Closed datalass1 closed 5 years ago

datalass1 commented 5 years ago

Today we discuss some powerful techniques for improving training and avoiding over-fitting:

Dropout: remove activations at random during training in order to regularize the model Data augmentation: modify model inputs during training in order to effectively increase data size Batch normalization: adjust the parameterization of a model in order to make the loss surface smoother. Next up, we'll learn all about convolutions, which can be thought of as a variant of matrix multiplication with tied weights, and are the operation at the heart of modern computer vision models (and, increasingly, other types of models too).

We'll use this knowledge to create a class activated map, which is a heat-map that shows which parts of an image were most important in making a prediction.

Finally, we'll cover a topic that many students have told us is the most interesting and surprising part of the course: data ethics. We'll learn about some of the ways in which models can go wrong, with a particular focus on feedback loops, why they cause problems, and how to avoid them. We'll also look at ways in which bias in data can lead to biased algorithms, and discuss questions that data scientists can and should be asking to help ensure that their work doesn't lead to unexpected negative outcomes.

datalass1 commented 5 years ago

Platform.ai

Focus is on batch labeling dozens maybe hundreds of examples at a time and learning from every aspect of the human interaction (not just the explicit label). Platform.ai will leverage transfer learning using an Imagenet trained network and various dimensionality reduction techniques and uses ImageNet . It's a bit like clustering, human labels a few and machine learning then helps.

Regularization for Tabular Learner

The rossmann data set is they've got 3,000 drug stores in Europe and you're trying to predict how many products they're going to sell in the next couple of weeks.

It's a time-series.
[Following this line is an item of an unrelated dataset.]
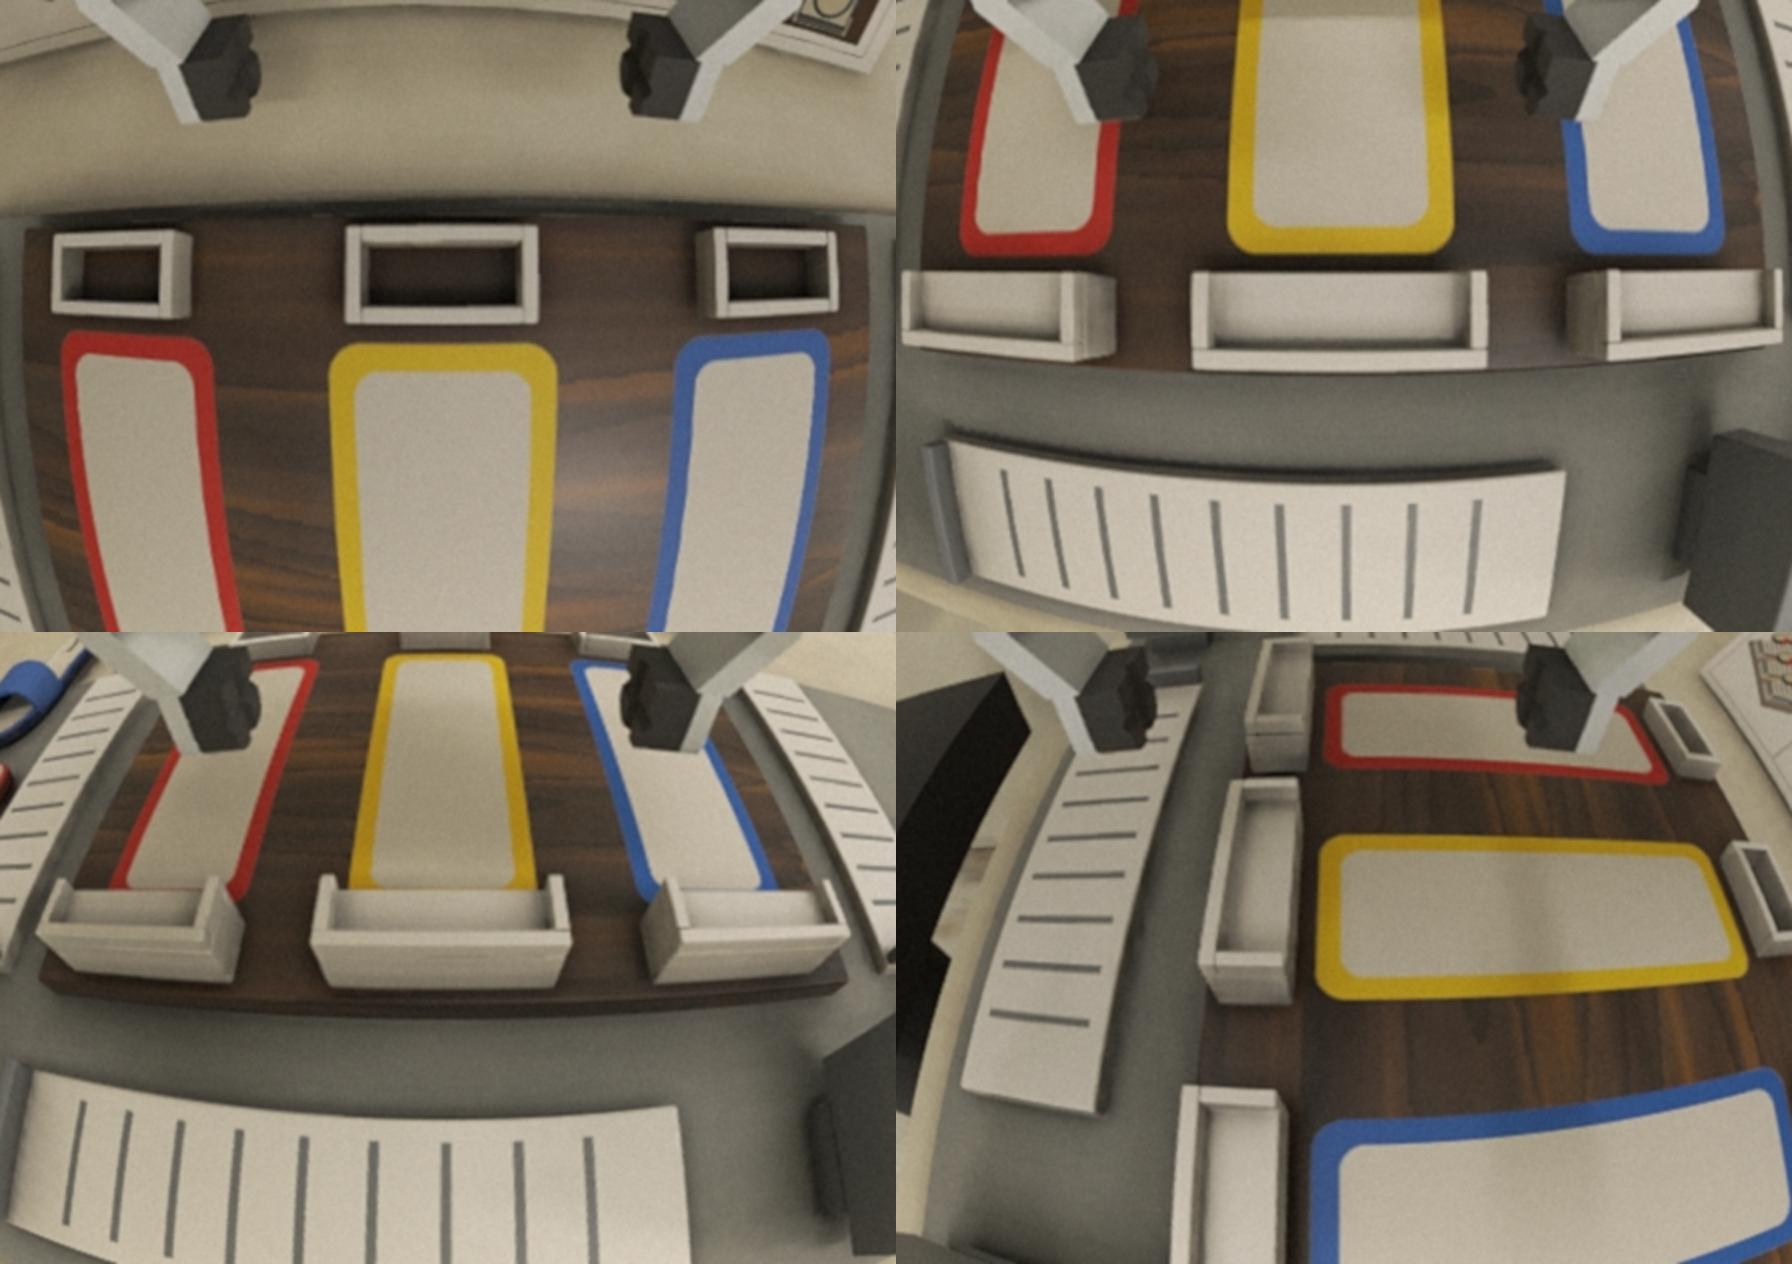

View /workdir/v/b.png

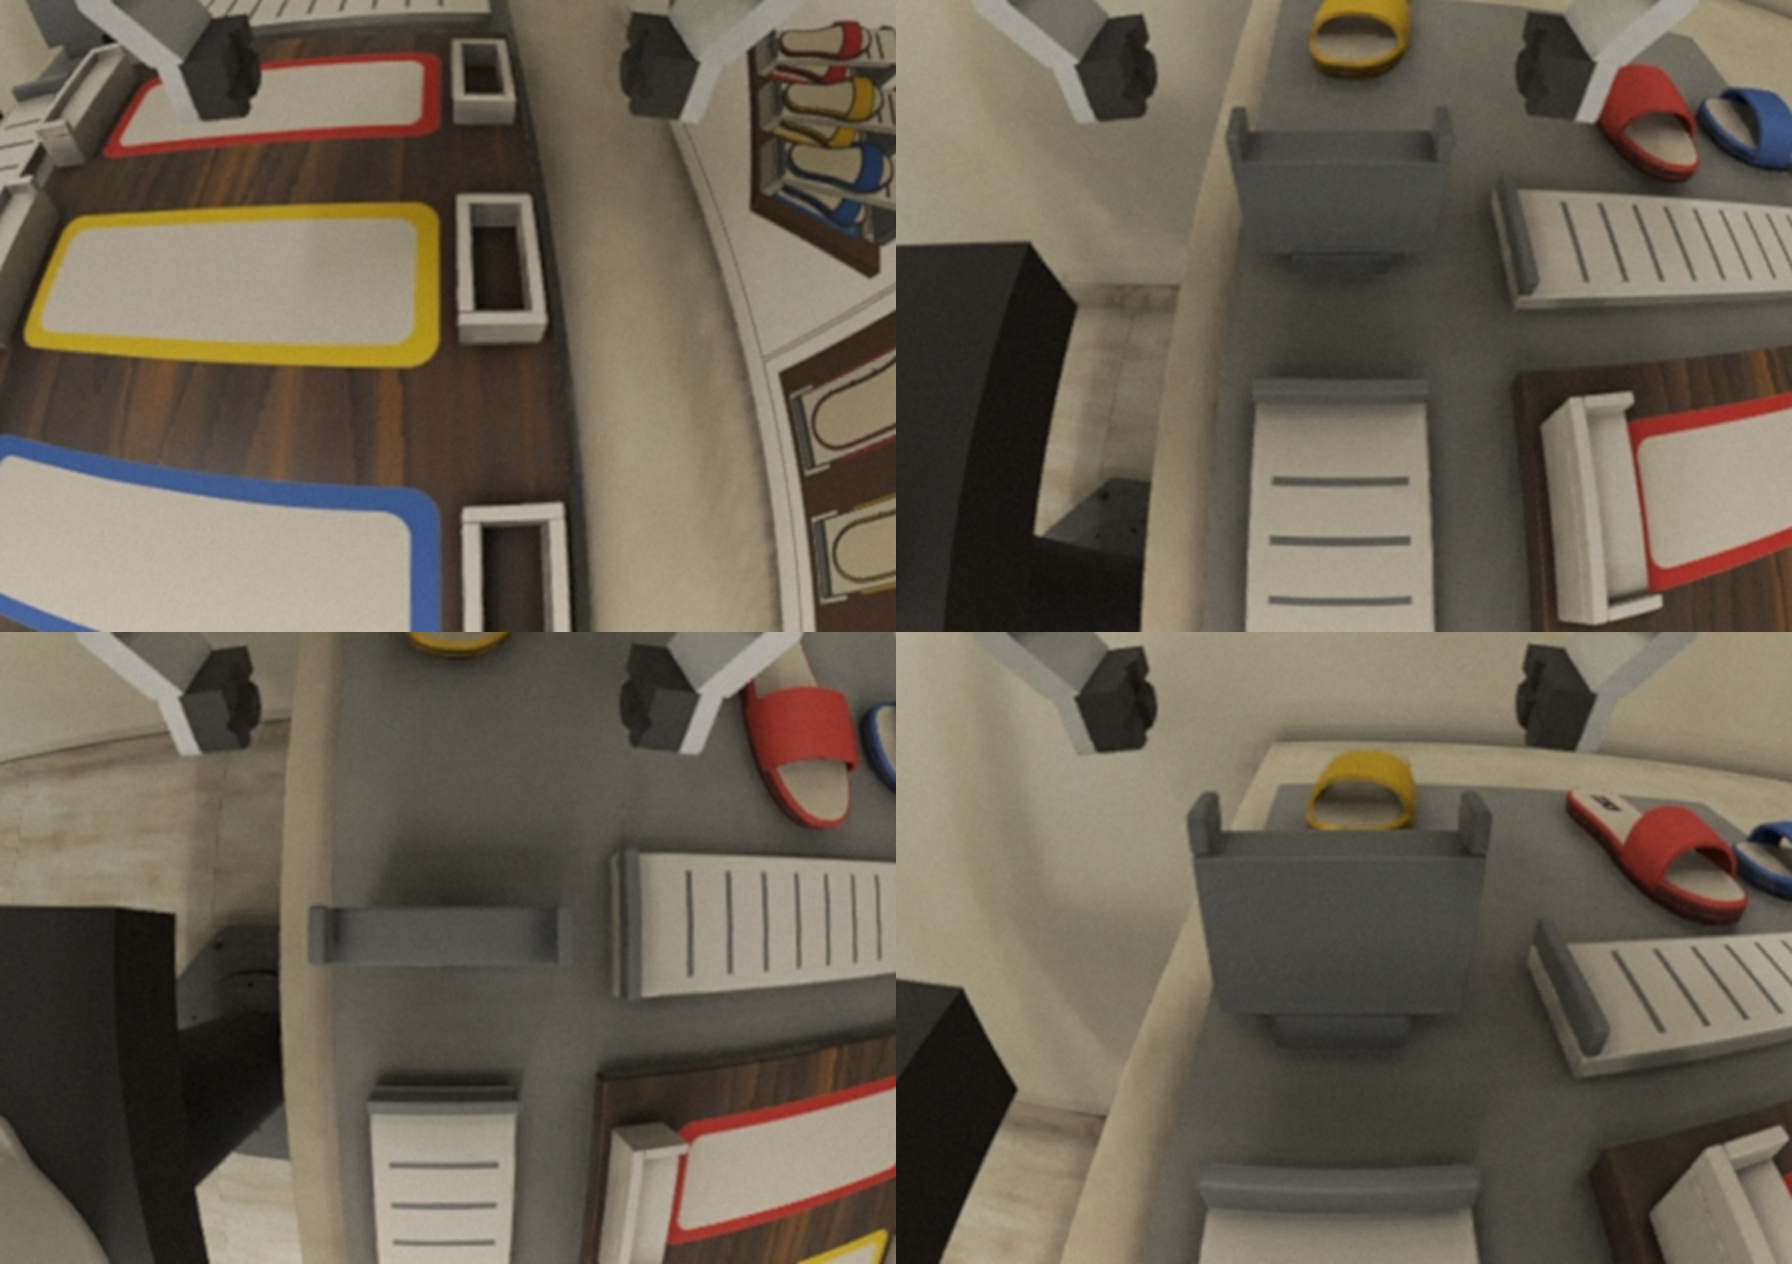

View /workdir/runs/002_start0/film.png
Predicting a future dataset.

Another interesting thing about it is the evaluation metric they provided is the root mean squared percent error. image

add_datepart(train, "Date", drop=False)
add_datepart(test, "Date", drop=False)

For something like taking a date like this (2015-07-31 00:00:00) and figuring out that the fifteenth of the month is something when interesting things happen.

image

The key thing here is that we're trying to on a particular date for a particular store ID, we want to predict the number of sales. Sales is the dependent variable.

Preprocesses

Transforms are bits of code that run every time something is grabbed from a data set so it's really good for data augmentation.

Preprocesses are like transforms, but they're a little bit different which is that they run once before you do any training. Really importantly, they run once on the training set and then any kind of state or metadata that's created is then shared with the validation and test set.

Let me give you an example. When we've been doing image recognition and we've had a set of classes to all the different pet breeds and they've been turned into numbers. The thing that's actually doing that for us is a preprocessor that's being created in the background. That makes sure that the classes for the training set are the same as the classes for the validation and the classes of the test set.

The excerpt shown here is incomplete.